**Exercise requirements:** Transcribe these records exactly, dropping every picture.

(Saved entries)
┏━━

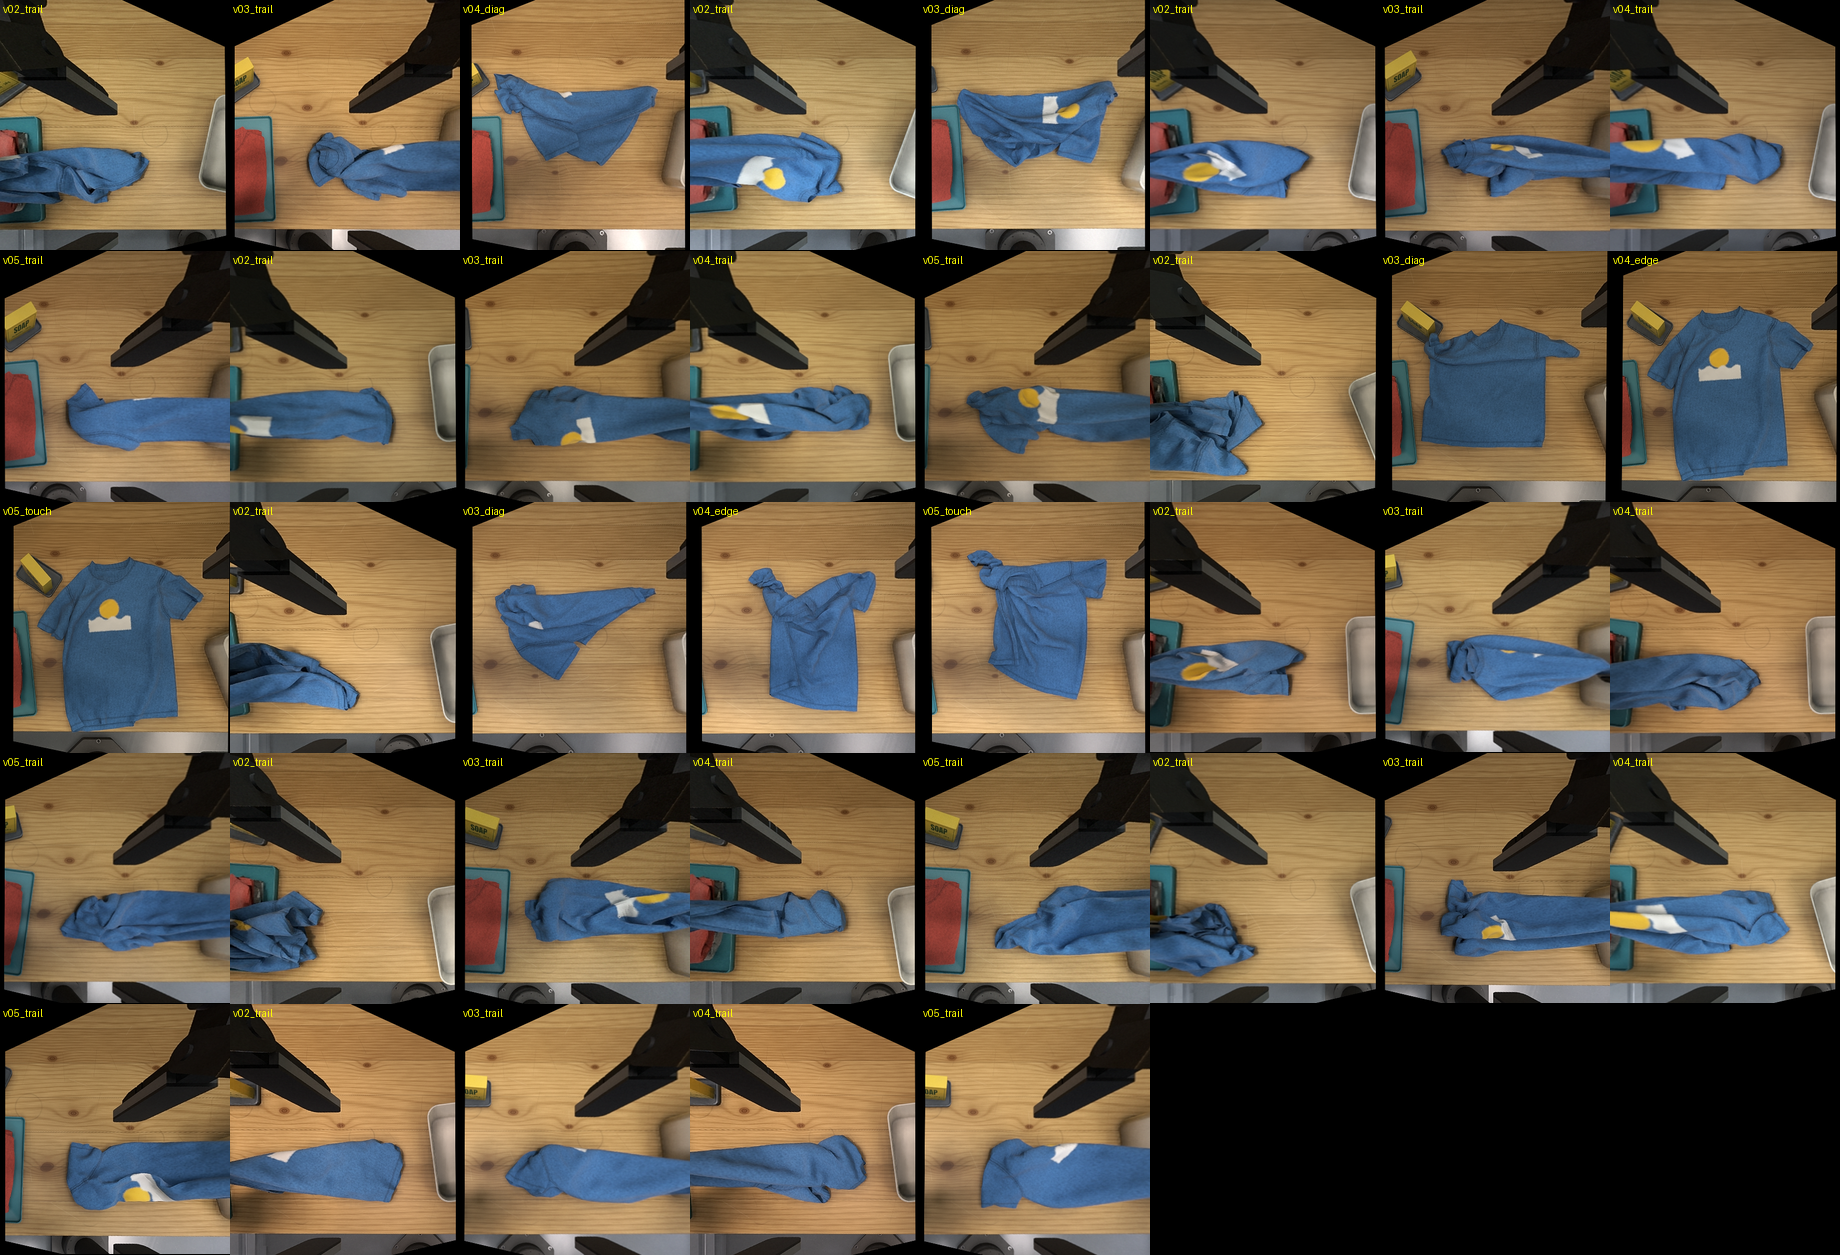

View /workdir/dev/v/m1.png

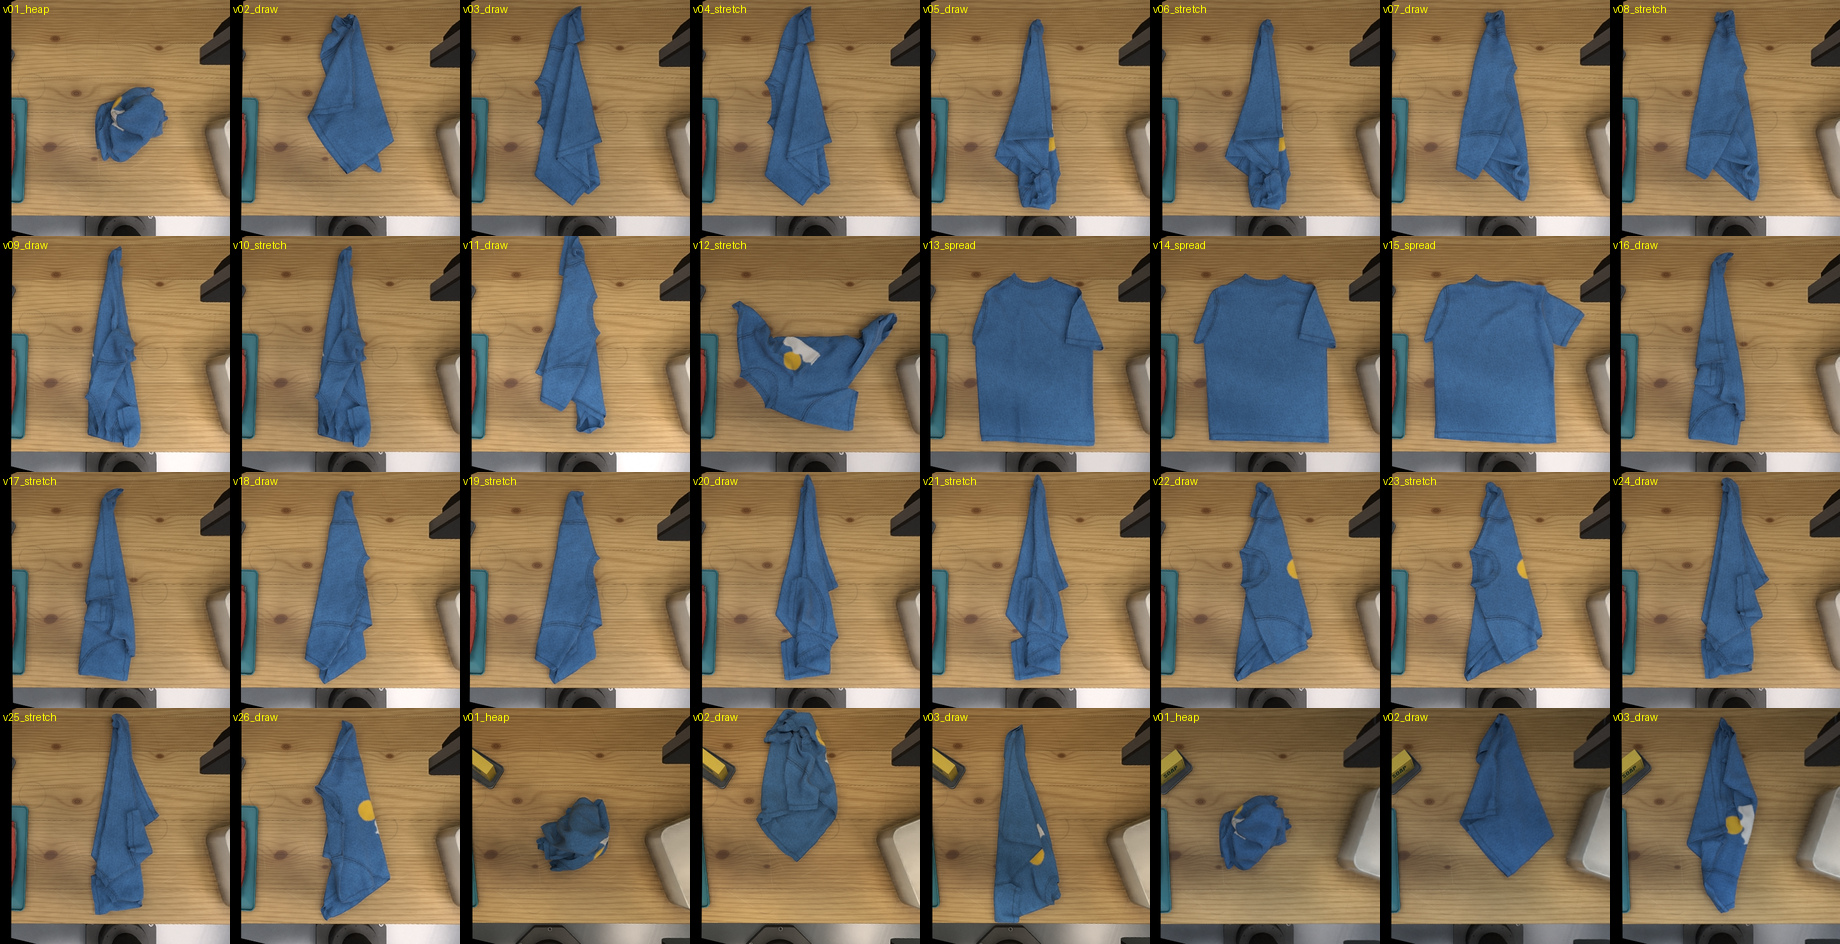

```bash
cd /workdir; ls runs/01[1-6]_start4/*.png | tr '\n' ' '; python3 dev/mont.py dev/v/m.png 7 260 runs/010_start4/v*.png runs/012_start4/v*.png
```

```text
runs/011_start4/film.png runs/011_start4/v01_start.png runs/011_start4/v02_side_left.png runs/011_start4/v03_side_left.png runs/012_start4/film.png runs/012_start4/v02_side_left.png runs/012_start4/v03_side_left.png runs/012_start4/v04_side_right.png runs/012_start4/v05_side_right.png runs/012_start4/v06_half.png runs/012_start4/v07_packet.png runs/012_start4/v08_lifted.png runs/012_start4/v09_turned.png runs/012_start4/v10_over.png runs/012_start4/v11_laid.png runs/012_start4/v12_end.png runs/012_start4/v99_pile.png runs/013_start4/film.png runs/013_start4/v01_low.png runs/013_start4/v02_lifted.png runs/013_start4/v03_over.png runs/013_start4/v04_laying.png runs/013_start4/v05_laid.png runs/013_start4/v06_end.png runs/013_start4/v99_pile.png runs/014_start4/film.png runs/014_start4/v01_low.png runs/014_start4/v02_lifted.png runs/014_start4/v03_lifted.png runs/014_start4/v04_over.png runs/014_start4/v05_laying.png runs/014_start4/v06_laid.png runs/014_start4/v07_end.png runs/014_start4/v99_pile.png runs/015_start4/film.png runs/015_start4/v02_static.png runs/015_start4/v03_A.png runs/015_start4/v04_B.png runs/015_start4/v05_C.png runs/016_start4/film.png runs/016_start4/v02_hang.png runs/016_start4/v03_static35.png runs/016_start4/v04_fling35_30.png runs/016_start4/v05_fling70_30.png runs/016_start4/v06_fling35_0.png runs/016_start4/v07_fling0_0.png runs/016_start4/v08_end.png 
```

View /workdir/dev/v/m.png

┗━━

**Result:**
View /workdir/dev/v/m1.png


```bash
cd /workdir; ls runs/01[1-6]_start4/*.png | tr '\n' ' '; python3 dev/mont.py dev/v/m.png 7 260 runs/010_start4/v*.png runs/012_start4/v*.png
```

```text
runs/011_start4/film.png runs/011_start4/v01_start.png runs/011_start4/v02_side_left.png runs/011_start4/v03_side_left.png runs/012_start4/film.png runs/012_start4/v02_side_left.png runs/012_start4/v03_side_left.png runs/012_start4/v04_side_right.png runs/012_start4/v05_side_right.png runs/012_start4/v06_half.png runs/012_start4/v07_packet.png runs/012_start4/v08_lifted.png runs/012_start4/v09_turned.png runs/012_start4/v10_over.png runs/012_start4/v11_laid.png runs/012_start4/v12_end.png runs/012_start4/v99_pile.png runs/013_start4/film.png runs/013_start4/v01_low.png runs/013_start4/v02_lifted.png runs/013_start4/v03_over.png runs/013_start4/v04_laying.png runs/013_start4/v05_laid.png runs/013_start4/v06_end.png runs/013_start4/v99_pile.png runs/014_start4/film.png runs/014_start4/v01_low.png runs/014_start4/v02_lifted.png runs/014_start4/v03_lifted.png runs/014_start4/v04_over.png runs/014_start4/v05_laying.png runs/014_start4/v06_laid.png runs/014_start4/v07_end.png runs/014_start4/v99_pile.png runs/015_start4/film.png runs/015_start4/v02_static.png runs/015_start4/v03_A.png runs/015_start4/v04_B.png runs/015_start4/v05_C.png runs/016_start4/film.png runs/016_start4/v02_hang.png runs/016_start4/v03_static35.png runs/016_start4/v04_fling35_30.png runs/016_start4/v05_fling70_30.png runs/016_start4/v06_fling35_0.png runs/016_start4/v07_fling0_0.png runs/016_start4/v08_end.png 
```

View /workdir/dev/v/m.png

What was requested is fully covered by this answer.